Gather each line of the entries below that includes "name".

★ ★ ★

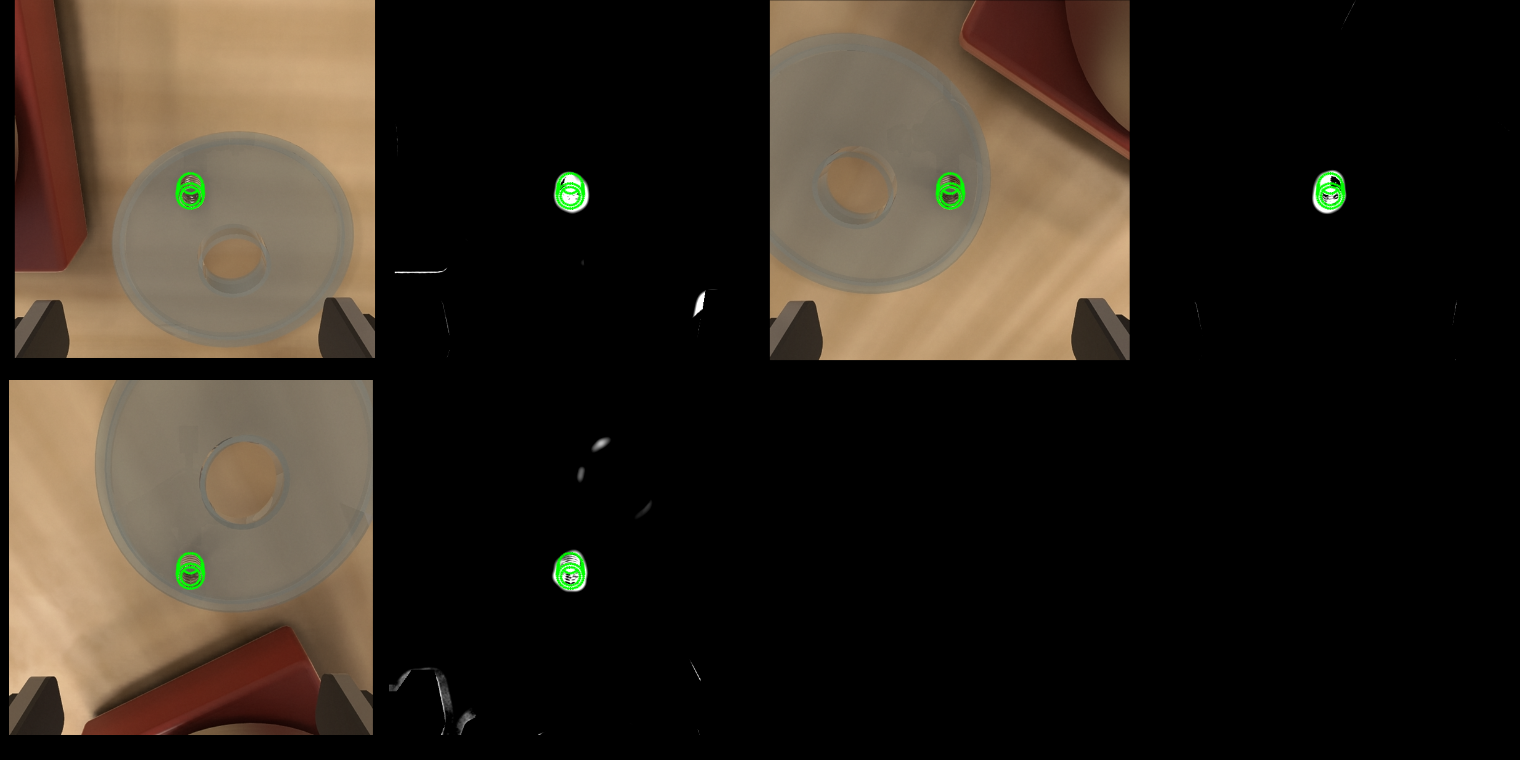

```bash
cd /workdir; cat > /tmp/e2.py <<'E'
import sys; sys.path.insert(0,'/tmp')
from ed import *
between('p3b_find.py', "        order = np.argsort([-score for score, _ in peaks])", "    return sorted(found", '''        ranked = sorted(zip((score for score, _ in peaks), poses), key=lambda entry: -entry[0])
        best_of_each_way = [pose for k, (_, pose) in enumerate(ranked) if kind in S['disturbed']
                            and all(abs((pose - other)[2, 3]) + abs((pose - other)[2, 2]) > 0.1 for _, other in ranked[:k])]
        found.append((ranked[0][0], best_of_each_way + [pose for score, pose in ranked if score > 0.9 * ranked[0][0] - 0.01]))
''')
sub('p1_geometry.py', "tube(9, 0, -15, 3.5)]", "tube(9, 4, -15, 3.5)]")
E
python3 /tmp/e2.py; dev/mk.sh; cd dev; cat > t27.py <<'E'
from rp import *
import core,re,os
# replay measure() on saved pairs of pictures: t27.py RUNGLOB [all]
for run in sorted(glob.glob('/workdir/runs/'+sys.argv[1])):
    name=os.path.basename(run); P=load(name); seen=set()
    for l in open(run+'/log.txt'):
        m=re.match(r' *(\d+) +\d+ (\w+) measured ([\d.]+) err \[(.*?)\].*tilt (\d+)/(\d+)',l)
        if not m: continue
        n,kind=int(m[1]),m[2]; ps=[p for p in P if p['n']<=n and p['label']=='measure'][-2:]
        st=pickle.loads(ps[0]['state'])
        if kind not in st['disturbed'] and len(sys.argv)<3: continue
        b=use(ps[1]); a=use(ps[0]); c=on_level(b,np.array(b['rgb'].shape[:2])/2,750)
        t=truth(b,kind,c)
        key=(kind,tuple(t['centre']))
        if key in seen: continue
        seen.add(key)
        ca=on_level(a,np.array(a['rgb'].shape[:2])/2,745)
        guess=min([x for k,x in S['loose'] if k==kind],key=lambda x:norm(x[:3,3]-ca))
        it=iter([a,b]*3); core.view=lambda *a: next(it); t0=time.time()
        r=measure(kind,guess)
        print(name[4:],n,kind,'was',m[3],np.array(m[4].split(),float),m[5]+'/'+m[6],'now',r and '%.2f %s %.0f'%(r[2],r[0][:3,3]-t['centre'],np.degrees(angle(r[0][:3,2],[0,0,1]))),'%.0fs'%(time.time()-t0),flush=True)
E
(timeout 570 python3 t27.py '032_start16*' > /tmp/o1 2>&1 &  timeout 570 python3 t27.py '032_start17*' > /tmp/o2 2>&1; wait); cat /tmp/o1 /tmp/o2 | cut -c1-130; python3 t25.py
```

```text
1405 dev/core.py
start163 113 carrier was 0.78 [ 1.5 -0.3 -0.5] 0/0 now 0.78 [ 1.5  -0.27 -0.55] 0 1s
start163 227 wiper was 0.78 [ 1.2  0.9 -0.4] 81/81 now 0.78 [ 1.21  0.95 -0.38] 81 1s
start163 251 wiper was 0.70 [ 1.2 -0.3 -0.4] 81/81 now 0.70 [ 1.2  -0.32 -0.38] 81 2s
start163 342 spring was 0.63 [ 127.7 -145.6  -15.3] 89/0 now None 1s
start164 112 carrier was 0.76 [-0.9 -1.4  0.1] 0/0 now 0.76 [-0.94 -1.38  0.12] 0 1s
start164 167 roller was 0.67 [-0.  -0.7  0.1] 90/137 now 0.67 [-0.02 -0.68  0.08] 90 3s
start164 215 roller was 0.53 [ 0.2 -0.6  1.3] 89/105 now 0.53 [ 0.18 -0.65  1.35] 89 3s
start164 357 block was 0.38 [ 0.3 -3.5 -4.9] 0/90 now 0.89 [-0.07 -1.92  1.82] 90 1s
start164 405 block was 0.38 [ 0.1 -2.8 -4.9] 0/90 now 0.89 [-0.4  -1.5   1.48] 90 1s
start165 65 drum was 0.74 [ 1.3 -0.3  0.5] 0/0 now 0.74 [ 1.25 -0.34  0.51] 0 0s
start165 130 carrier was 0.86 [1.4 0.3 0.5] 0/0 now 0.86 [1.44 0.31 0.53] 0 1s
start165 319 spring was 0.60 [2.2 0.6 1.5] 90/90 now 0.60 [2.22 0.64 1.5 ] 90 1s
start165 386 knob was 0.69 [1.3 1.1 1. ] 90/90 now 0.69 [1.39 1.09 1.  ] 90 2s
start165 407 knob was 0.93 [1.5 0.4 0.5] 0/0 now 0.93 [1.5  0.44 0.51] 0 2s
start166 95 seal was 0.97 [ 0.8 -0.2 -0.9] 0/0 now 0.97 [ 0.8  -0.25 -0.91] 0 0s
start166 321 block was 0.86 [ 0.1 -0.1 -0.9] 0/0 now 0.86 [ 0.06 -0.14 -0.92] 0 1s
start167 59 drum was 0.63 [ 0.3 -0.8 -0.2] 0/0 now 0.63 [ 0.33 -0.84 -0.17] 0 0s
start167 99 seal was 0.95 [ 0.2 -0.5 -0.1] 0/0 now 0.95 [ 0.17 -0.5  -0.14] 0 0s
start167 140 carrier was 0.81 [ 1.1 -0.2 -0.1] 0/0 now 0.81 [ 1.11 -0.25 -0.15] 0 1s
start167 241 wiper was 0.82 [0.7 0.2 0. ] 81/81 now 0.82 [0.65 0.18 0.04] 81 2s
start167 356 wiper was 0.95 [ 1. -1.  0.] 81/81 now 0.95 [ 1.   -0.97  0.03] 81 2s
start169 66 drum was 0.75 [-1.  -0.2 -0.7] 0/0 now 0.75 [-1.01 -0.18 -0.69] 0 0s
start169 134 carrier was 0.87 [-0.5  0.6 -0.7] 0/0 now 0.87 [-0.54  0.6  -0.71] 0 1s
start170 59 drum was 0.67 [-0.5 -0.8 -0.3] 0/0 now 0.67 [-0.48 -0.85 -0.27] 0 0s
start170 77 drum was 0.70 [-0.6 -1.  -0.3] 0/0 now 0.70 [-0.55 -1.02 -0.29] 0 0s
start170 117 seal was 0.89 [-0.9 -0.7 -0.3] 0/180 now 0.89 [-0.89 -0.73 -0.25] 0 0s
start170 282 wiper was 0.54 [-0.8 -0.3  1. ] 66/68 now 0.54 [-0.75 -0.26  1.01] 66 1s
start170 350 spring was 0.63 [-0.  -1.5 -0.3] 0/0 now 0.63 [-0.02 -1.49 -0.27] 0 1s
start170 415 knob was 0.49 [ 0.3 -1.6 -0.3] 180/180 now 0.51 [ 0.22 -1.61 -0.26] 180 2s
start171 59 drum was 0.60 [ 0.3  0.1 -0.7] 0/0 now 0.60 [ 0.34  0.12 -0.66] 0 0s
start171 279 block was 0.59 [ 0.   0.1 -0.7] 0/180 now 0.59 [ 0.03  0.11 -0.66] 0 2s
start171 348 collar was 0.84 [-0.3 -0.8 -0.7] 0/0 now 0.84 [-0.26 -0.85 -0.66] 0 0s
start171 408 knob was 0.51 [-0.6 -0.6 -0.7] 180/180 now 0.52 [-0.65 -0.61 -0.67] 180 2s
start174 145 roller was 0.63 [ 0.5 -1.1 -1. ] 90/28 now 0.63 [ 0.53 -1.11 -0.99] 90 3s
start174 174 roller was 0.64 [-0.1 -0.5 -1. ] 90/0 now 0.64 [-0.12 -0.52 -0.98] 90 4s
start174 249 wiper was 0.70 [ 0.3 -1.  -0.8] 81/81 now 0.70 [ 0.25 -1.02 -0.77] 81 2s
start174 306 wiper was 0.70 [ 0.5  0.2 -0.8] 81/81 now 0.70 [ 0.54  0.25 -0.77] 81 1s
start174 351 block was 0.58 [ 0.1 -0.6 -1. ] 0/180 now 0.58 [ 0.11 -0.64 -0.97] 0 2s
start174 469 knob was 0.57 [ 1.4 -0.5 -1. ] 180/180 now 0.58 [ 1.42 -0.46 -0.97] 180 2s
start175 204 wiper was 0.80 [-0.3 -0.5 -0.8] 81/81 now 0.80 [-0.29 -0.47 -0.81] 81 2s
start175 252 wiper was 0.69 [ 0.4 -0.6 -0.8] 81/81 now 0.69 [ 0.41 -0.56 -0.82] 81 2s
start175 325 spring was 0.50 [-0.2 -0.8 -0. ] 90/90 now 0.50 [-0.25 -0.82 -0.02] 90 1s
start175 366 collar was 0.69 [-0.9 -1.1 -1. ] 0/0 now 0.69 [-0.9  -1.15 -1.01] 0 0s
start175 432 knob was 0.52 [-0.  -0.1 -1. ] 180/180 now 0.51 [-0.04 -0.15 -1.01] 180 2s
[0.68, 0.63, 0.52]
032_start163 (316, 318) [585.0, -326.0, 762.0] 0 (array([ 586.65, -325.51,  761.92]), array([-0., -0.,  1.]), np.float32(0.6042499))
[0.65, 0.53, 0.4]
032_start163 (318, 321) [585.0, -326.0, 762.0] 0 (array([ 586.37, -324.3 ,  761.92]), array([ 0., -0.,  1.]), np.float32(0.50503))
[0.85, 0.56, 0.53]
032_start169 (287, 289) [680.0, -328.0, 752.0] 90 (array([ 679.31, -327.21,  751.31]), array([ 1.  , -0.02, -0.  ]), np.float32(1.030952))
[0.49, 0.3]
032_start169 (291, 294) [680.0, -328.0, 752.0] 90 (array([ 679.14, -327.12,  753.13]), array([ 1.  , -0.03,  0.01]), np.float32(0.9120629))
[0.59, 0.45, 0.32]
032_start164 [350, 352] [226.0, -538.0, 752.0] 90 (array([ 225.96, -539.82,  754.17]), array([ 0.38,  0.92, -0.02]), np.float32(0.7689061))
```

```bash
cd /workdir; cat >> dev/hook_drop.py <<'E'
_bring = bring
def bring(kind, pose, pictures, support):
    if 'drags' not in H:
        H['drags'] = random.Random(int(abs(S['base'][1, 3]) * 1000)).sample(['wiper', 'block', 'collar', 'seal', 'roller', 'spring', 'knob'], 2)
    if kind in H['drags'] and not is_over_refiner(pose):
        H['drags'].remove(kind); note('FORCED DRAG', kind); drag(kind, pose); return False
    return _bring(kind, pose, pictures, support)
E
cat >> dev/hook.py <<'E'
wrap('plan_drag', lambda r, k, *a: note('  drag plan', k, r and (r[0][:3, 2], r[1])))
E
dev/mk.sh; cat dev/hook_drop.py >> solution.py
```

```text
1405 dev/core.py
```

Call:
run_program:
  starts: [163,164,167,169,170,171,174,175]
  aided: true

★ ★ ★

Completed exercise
    name=os.path.basename(run); P=load(name); seen=set()
        print(name[4:],n,kind,'was',m[3],np.array(m[4].split(),float),m[5]+'/'+m[6],'now',r and '%.2f %s %.0f'%(r[2],r[0][:3,3]-t['centre'],np.degrees(angle(r[0][:3,2],[0,0,1]))),'%.0fs'%(time.time()-t0),flush=True)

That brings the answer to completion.